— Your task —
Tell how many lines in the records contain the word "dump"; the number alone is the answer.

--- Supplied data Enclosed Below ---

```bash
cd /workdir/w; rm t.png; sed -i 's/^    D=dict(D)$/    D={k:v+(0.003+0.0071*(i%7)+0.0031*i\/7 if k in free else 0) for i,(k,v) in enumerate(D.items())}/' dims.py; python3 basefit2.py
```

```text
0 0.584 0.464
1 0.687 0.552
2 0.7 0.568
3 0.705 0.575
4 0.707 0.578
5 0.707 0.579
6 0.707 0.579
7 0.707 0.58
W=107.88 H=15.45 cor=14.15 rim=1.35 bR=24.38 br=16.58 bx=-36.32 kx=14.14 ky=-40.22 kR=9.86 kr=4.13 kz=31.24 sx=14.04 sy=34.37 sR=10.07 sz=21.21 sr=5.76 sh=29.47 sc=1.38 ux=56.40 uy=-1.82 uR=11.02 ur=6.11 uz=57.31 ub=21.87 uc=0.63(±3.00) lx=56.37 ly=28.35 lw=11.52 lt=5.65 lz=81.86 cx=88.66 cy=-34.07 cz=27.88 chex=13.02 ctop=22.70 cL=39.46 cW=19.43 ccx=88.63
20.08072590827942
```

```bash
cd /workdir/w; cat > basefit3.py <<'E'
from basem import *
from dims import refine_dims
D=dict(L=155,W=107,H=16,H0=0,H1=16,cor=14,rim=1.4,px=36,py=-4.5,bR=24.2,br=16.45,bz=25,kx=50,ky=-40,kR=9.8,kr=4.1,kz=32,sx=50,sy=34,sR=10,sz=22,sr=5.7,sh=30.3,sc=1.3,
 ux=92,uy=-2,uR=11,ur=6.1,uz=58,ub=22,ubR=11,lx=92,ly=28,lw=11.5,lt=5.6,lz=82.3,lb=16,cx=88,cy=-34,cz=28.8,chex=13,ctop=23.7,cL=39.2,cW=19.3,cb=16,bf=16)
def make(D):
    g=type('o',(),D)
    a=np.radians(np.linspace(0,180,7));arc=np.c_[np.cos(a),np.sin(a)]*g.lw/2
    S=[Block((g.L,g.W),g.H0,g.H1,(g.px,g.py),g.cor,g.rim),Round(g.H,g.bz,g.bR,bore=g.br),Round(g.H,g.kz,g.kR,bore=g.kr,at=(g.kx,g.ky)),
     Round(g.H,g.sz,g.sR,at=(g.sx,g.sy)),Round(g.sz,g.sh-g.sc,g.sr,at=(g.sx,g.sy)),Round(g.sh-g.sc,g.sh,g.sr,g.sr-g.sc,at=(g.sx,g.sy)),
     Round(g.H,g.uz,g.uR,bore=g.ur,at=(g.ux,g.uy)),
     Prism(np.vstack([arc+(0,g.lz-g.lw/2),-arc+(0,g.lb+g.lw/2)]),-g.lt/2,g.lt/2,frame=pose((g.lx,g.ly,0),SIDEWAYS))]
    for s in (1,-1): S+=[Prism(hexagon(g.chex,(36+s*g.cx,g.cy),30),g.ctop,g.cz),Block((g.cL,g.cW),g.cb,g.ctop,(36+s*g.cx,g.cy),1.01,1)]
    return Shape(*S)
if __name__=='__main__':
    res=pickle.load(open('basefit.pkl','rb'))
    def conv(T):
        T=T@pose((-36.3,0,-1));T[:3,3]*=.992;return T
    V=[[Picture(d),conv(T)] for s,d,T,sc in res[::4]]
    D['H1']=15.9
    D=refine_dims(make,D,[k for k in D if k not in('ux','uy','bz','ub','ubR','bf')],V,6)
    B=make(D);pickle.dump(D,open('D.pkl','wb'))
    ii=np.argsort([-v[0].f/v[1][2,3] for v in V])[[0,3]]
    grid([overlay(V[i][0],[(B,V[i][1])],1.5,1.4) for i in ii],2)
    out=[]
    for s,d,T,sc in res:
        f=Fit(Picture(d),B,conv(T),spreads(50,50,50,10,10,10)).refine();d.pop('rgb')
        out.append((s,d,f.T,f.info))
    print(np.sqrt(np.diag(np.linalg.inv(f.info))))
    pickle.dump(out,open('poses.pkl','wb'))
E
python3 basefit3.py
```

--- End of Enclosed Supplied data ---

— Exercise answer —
2